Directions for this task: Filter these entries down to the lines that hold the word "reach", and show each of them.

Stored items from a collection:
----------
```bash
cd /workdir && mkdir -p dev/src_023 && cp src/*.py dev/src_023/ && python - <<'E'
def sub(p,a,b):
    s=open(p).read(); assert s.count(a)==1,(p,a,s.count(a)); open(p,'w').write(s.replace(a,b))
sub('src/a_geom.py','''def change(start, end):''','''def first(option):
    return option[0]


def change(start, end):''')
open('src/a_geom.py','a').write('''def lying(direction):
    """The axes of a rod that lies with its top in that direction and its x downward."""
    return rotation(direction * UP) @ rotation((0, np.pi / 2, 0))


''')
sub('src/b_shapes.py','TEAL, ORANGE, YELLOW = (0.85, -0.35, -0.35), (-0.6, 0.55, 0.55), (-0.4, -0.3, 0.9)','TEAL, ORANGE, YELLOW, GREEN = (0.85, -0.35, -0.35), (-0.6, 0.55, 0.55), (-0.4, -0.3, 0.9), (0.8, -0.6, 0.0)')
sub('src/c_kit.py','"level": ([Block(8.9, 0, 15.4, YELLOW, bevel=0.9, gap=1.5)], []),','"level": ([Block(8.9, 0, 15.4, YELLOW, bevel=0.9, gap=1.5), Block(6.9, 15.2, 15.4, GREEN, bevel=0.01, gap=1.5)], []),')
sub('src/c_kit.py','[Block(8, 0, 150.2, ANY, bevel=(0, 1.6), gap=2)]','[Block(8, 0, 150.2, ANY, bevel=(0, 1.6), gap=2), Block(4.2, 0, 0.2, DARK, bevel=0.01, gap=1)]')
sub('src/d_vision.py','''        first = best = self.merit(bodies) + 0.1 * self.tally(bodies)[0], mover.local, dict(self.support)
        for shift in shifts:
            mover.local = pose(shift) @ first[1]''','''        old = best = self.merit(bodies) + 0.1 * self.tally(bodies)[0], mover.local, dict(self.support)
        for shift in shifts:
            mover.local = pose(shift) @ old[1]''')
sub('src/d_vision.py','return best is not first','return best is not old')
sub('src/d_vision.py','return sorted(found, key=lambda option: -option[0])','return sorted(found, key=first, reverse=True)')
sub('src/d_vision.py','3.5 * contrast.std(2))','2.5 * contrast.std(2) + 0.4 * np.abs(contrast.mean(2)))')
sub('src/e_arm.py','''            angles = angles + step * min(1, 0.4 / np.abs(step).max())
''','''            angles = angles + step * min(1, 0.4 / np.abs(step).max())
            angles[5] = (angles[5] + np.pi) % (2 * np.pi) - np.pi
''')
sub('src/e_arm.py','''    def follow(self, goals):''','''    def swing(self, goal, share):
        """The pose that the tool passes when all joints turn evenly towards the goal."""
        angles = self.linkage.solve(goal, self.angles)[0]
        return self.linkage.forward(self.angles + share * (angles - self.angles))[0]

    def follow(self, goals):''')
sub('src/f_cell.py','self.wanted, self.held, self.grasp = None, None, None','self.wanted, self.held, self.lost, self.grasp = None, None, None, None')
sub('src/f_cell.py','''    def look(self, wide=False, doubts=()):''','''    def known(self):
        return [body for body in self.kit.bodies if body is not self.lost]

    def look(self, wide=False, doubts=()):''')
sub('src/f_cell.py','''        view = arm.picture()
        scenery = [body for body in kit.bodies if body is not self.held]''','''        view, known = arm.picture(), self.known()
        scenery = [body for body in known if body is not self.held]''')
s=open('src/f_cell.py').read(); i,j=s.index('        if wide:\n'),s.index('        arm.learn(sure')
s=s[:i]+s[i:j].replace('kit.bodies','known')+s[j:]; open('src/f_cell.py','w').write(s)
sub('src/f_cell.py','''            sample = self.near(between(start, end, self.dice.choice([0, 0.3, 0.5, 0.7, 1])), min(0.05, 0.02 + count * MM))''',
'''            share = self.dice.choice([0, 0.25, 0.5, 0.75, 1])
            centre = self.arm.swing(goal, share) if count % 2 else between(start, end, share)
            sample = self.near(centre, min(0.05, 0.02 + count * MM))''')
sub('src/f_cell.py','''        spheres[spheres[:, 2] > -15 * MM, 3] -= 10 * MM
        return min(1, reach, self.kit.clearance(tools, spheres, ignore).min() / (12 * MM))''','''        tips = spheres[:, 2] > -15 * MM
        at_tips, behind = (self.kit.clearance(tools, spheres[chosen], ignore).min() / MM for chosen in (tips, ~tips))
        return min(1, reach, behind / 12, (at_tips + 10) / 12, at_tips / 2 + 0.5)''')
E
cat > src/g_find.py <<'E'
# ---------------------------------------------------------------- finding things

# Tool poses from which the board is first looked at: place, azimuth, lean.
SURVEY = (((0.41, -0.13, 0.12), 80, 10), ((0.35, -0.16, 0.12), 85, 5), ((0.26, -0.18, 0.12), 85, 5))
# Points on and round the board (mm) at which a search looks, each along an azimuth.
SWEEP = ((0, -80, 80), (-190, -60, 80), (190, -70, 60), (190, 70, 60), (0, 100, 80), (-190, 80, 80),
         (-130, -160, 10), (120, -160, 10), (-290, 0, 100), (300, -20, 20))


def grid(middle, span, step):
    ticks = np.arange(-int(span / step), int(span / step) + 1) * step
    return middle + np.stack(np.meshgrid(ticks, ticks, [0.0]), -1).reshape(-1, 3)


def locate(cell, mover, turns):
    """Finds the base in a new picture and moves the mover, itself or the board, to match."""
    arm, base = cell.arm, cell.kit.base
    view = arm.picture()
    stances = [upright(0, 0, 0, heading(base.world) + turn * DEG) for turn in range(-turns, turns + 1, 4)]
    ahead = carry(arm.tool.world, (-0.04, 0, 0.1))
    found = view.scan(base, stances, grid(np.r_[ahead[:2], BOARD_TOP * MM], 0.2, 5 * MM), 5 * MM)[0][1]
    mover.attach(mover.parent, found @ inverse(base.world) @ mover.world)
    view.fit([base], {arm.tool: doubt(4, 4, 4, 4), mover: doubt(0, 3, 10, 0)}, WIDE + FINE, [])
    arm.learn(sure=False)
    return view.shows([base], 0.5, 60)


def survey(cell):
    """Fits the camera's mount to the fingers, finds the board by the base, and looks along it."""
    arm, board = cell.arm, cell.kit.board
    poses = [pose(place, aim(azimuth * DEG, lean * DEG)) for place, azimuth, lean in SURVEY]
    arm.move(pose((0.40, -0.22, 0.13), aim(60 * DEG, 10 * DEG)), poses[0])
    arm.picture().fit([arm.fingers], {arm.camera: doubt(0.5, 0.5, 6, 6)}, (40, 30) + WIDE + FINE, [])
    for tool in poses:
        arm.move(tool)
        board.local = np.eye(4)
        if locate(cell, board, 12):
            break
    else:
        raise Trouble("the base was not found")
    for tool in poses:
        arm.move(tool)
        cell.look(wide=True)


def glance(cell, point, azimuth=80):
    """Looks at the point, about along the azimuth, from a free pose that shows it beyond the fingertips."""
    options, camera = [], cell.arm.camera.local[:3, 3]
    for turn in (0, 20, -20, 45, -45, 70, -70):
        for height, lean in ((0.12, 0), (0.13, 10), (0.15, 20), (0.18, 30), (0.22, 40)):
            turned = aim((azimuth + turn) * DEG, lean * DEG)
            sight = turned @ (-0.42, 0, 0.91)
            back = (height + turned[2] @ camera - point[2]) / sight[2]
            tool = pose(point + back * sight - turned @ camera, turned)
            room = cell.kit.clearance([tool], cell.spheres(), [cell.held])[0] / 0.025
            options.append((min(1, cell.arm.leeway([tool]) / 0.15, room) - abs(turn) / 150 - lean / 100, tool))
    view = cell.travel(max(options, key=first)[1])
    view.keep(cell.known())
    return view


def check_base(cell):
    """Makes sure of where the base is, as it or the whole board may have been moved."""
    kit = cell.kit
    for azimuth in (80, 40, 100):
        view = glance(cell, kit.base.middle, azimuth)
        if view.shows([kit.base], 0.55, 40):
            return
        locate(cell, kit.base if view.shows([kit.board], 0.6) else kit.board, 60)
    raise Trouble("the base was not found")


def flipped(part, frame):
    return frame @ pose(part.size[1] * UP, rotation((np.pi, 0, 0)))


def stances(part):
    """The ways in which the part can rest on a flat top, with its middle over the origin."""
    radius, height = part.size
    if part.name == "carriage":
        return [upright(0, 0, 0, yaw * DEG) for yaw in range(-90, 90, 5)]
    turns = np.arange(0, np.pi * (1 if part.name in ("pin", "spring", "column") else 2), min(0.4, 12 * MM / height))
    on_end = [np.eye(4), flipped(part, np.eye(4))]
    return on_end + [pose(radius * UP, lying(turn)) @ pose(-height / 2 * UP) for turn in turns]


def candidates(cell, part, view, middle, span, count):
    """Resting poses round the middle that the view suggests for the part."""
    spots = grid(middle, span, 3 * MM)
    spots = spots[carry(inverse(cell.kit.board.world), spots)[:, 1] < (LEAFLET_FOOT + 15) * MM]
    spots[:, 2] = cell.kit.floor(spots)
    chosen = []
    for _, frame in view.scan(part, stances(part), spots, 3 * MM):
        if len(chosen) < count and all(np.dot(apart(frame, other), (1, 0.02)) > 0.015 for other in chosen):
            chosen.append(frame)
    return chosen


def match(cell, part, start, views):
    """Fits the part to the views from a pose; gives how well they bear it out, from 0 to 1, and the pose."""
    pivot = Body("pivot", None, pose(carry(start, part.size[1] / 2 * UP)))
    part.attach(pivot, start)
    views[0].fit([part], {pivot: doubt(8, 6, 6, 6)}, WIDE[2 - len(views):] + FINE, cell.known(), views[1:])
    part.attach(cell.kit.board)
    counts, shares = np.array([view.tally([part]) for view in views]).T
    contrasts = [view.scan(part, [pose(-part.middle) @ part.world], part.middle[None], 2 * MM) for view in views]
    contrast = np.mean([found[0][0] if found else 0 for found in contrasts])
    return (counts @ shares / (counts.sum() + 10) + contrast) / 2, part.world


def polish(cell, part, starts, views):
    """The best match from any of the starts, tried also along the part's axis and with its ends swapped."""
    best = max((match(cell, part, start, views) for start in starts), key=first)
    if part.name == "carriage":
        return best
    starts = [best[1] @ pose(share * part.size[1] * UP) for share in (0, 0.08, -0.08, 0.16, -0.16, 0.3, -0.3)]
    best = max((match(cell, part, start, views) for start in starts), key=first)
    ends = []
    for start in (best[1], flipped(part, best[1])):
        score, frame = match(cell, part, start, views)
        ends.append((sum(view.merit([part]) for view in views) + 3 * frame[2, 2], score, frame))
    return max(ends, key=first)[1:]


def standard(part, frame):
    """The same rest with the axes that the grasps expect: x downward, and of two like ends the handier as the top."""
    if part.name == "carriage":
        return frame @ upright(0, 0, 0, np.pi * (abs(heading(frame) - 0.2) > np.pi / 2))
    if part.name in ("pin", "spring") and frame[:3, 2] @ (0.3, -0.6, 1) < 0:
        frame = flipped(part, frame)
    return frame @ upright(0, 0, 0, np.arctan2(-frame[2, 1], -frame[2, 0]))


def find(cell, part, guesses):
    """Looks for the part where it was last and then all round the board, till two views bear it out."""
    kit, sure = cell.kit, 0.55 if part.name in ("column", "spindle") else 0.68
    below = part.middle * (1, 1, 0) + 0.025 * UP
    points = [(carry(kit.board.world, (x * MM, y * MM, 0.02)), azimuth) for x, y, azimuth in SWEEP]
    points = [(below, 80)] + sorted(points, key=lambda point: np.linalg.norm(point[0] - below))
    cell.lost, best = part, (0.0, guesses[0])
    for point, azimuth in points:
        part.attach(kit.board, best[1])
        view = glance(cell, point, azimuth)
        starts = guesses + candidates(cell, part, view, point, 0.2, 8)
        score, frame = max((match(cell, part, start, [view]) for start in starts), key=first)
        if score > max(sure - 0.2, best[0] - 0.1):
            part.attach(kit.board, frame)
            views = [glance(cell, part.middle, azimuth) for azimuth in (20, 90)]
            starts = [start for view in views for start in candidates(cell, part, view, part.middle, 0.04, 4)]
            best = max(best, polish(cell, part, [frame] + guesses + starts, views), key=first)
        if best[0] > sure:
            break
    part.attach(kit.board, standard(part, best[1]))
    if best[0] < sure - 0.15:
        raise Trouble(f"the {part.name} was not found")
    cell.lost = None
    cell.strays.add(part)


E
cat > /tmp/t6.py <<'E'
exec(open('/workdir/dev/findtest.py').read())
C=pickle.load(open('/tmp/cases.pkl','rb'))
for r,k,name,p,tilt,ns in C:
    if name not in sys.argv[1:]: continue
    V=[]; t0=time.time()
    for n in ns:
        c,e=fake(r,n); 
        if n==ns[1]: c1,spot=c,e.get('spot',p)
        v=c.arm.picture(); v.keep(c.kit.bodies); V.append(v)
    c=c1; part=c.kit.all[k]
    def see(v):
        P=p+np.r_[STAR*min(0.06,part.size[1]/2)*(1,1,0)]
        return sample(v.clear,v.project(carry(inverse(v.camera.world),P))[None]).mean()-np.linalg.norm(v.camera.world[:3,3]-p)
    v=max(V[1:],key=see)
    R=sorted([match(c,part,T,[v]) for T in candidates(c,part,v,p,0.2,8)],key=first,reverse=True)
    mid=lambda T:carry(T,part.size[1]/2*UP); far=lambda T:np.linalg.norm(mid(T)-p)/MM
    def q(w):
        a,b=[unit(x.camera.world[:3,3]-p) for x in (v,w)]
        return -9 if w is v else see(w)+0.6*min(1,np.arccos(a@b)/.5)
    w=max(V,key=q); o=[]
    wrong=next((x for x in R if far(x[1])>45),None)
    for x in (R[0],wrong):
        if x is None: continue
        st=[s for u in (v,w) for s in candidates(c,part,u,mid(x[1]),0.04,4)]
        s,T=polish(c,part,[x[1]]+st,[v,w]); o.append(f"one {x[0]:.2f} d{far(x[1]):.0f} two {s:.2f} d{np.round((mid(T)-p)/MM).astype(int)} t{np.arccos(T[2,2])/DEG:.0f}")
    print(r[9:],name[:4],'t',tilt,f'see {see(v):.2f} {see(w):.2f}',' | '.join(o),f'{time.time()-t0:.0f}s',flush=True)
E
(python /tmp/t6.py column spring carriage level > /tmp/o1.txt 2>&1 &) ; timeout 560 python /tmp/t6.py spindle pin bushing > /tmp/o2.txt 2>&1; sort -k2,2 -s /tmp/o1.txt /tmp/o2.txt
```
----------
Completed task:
        return min(1, reach, self.kit.clearance(tools, spheres, ignore).min() / (12 * MM))''','''        tips = spheres[:, 2] > -15 * MM
        return min(1, reach, behind / 12, (at_tips + 10) / 12, at_tips / 2 + 0.5)''')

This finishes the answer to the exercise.